Erdogan vows to pursue late cleric Gulen's followers
  • "These traitors managed to escape Turkish justice thanks to the ones who protect them," Erdogan said
  • Erdogan accused Gulen of organising a failed 2016 coup against him

ANKARA: Turkish President Recep Tayyip Erdogan on Tuesday condemned late preacher Fethullah Gulen and his followers as traitors and vowed to pursue them globally, following the influential cleric's death in exile.
"These traitors managed to escape Turkish justice thanks to the ones who protect them. They left without being held to account for the martyrs' blood they shed. But they will not be able to escape divine justice," Erdogan said in a televised address.

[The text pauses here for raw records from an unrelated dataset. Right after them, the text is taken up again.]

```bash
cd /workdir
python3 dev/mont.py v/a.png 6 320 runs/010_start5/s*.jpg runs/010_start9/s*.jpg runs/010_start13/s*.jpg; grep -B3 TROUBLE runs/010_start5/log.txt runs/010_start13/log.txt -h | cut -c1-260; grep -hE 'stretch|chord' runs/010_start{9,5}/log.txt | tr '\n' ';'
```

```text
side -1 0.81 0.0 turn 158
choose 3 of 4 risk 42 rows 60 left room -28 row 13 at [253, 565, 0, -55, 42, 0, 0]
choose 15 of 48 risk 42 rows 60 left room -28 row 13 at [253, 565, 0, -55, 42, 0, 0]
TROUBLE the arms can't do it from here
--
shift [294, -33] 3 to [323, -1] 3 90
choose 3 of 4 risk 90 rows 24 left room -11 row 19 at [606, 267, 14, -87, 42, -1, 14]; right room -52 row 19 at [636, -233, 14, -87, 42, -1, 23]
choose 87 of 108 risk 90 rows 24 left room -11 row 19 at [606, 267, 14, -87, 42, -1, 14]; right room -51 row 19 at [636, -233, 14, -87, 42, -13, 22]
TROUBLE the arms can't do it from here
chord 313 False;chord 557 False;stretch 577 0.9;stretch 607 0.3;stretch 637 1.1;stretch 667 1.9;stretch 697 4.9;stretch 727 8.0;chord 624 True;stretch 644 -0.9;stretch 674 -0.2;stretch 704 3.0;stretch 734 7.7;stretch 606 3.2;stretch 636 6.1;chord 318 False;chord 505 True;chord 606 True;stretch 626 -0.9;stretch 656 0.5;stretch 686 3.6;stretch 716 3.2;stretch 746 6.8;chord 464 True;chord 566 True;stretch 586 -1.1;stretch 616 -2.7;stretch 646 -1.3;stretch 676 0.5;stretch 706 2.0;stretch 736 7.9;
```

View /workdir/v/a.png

Gulen was once a close ally of Erdogan but the two became bitter enemies.
Erdogan accused Gulen of organising a failed 2016 coup against him.
Gulen moved to Pennsylvania in 1999, ostensibly for health reasons, and from there ran his Hizmet movement, which once operated 4,000 schools in Turkey and 500 others around the world.
The charismatic preacher, who was stripped of his Turkish nationality in 2017, died in hospital on Sunday in the United States.
He fell out with Erdogan in 2013 and three years later the Turkish strongman accused him of masterminding the coup, dubbing Hizmet "the Fethullah Terror Organisation" (FETO).
"We will continue our fight against Feto," Erdogan said on Tuesday.
"Whether it is in Turkey or in the farthest corner of the world, we will be on the back of the FETO hyena pack".